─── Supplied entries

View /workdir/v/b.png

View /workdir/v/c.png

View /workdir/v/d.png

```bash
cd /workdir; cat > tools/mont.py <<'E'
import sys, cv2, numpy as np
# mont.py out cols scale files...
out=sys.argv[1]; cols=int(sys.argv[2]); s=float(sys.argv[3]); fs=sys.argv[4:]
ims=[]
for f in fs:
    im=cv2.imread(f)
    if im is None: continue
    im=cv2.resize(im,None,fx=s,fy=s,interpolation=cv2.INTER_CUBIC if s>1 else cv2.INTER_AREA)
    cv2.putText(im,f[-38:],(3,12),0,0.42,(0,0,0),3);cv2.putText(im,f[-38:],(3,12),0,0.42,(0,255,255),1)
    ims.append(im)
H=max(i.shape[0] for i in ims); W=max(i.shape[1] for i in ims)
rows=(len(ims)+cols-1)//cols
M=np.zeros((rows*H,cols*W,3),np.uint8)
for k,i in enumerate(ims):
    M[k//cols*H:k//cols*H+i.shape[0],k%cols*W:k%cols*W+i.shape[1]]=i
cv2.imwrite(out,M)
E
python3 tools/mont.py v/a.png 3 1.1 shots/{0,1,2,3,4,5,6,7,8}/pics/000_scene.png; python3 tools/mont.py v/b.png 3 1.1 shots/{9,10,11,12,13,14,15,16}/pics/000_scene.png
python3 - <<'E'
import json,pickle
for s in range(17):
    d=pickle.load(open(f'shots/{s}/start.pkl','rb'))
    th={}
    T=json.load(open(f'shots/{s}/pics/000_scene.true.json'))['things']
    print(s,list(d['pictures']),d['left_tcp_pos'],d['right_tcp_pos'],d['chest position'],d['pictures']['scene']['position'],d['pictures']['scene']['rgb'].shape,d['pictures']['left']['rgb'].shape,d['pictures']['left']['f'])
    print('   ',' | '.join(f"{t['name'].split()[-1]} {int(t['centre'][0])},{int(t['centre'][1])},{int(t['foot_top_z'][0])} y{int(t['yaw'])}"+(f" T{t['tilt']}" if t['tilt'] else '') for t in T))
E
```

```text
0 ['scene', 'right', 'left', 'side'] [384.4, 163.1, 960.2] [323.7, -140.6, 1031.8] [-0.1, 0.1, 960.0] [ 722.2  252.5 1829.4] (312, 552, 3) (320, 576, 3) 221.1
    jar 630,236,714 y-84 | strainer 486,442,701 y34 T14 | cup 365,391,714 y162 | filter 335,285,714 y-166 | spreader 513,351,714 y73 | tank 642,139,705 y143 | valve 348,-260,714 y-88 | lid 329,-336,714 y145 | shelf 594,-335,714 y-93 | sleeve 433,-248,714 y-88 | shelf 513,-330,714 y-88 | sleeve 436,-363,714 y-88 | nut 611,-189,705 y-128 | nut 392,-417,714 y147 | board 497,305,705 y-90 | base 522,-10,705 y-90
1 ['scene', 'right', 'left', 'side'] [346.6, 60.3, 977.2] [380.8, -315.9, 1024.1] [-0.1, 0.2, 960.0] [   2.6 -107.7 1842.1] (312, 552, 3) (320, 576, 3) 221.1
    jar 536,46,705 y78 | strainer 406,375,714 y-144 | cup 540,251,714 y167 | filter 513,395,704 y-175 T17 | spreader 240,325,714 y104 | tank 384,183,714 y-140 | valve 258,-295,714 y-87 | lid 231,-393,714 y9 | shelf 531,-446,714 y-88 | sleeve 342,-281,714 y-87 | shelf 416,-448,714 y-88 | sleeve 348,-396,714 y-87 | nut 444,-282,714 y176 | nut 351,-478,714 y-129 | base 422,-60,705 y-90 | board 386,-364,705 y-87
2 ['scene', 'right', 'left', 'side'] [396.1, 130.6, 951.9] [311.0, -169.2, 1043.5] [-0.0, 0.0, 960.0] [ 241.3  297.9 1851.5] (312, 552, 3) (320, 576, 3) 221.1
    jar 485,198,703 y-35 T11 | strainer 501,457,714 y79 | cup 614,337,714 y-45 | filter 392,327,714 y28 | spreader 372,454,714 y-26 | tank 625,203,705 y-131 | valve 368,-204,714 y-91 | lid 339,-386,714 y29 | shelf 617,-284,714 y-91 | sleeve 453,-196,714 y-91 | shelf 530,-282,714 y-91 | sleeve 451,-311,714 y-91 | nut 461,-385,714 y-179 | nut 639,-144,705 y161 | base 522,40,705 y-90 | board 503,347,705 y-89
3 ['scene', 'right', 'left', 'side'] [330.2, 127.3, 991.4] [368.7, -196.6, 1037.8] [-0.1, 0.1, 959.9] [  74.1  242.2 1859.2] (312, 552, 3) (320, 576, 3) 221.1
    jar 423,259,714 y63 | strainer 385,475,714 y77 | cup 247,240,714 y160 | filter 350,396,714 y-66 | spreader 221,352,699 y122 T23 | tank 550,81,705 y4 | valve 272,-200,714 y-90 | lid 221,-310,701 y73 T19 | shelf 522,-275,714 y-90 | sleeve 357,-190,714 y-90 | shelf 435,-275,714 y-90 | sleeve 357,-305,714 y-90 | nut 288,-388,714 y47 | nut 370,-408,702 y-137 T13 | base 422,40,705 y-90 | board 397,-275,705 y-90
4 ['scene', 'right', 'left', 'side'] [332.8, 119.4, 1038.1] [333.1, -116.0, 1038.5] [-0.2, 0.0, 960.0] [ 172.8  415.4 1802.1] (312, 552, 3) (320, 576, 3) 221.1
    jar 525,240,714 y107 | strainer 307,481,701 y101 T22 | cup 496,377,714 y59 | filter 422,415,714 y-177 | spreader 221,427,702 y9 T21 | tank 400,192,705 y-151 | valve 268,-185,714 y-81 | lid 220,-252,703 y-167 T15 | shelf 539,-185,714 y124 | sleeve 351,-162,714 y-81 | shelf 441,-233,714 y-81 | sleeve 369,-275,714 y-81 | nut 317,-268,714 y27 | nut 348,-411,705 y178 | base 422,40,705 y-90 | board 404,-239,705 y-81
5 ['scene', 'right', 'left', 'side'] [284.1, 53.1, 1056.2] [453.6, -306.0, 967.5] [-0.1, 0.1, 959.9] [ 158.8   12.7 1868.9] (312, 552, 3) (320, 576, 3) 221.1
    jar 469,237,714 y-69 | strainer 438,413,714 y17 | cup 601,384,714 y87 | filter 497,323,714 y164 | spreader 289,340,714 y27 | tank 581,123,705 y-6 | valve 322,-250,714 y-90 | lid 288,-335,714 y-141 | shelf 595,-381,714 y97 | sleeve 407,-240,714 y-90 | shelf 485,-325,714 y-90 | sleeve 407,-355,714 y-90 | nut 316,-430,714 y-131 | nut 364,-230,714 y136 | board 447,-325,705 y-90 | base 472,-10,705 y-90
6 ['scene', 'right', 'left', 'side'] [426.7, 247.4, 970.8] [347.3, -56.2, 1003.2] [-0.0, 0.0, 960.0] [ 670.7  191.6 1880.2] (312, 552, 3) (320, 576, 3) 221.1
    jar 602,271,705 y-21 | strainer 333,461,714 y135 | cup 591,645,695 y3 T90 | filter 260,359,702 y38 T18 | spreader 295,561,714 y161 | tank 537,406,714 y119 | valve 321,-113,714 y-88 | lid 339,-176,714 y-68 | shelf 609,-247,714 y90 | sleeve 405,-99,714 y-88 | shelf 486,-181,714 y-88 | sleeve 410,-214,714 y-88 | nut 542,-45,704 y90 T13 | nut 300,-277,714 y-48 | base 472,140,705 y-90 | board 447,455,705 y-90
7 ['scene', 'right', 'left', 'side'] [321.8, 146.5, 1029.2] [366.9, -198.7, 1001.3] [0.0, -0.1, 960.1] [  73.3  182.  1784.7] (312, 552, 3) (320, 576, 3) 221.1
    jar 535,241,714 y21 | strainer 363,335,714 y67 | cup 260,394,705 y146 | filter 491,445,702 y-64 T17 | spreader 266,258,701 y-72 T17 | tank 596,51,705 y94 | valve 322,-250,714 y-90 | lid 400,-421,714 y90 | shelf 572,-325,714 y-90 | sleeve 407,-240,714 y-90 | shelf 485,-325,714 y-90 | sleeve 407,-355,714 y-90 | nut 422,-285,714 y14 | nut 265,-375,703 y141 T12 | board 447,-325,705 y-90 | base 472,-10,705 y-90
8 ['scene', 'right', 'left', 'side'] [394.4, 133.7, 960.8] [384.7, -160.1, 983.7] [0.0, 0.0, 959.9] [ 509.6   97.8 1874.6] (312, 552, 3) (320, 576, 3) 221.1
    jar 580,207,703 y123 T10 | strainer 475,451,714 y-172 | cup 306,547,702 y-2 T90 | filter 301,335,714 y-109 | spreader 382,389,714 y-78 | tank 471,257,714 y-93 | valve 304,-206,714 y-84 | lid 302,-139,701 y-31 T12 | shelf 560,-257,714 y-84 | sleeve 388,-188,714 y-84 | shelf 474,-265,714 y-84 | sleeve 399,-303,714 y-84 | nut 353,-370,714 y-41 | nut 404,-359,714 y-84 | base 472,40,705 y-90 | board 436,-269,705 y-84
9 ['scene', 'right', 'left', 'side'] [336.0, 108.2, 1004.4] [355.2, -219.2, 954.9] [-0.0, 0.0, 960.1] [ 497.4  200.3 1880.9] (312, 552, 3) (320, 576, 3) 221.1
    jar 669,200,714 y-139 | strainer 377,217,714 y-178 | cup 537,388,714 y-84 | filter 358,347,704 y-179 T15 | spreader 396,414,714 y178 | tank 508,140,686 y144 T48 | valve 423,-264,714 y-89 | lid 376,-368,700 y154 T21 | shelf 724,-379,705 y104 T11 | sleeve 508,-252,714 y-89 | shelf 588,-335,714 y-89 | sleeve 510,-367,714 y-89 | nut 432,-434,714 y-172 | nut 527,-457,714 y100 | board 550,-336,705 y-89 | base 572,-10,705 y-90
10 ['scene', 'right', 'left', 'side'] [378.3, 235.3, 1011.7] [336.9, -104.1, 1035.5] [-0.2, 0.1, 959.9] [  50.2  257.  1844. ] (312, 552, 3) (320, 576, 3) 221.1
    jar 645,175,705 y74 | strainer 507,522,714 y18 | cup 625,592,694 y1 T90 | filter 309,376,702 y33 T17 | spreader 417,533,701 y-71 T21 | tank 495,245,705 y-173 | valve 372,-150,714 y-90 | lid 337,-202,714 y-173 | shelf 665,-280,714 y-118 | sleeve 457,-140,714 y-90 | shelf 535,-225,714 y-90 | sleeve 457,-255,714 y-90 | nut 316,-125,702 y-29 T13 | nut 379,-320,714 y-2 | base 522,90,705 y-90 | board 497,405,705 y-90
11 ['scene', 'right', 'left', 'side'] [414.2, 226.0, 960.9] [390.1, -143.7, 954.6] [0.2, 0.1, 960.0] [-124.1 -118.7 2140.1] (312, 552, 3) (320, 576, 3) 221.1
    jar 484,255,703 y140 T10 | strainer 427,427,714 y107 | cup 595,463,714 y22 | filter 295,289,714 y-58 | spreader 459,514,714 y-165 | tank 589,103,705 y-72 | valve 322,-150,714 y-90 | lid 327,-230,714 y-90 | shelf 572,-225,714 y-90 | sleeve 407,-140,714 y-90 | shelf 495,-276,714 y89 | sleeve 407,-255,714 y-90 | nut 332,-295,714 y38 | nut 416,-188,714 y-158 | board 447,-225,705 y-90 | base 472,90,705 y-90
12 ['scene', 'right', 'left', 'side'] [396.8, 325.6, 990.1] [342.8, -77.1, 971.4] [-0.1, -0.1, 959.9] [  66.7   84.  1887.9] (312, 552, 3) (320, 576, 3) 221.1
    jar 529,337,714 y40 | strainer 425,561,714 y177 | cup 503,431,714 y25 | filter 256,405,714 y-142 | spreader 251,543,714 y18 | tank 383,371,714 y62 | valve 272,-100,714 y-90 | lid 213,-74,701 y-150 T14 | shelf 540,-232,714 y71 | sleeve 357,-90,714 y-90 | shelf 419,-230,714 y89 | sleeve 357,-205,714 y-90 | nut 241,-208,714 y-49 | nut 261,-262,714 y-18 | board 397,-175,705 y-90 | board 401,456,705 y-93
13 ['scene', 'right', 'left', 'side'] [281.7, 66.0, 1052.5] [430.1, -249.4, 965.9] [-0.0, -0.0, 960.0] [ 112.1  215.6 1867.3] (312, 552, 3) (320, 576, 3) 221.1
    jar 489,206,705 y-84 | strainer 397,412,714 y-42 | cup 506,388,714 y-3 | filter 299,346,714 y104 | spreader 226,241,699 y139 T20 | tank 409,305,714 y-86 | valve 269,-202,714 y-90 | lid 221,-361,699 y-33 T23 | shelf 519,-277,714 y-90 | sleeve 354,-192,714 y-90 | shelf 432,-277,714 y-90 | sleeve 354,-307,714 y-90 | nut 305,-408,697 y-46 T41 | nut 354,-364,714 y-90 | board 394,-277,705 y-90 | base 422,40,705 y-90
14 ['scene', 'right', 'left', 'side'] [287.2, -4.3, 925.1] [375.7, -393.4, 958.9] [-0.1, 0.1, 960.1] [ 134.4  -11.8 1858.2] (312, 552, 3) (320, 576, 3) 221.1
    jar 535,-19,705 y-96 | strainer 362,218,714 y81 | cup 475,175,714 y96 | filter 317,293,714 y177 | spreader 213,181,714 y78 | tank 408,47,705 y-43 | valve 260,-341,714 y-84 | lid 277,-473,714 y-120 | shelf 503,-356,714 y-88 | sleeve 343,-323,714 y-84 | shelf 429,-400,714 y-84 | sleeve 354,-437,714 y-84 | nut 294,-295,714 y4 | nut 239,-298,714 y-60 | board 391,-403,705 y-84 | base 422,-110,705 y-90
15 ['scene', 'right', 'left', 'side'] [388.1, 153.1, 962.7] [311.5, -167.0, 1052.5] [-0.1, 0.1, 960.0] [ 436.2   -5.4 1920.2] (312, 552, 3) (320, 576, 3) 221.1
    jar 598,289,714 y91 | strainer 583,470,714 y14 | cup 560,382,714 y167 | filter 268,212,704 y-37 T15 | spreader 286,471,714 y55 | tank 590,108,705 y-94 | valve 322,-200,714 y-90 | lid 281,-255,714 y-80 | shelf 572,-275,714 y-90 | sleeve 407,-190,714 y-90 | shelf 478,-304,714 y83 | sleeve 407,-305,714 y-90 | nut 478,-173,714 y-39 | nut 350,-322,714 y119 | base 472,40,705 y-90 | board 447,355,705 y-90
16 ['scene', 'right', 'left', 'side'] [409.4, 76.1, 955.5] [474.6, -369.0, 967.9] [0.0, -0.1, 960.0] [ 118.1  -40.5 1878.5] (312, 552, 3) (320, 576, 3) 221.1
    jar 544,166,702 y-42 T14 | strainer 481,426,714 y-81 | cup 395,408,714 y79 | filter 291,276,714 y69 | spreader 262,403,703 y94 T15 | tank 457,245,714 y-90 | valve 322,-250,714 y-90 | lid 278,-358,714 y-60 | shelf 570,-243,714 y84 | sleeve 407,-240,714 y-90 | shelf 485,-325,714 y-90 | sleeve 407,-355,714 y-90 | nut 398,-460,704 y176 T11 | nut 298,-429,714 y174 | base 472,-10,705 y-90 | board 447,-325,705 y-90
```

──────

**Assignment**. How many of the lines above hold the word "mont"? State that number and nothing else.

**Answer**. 3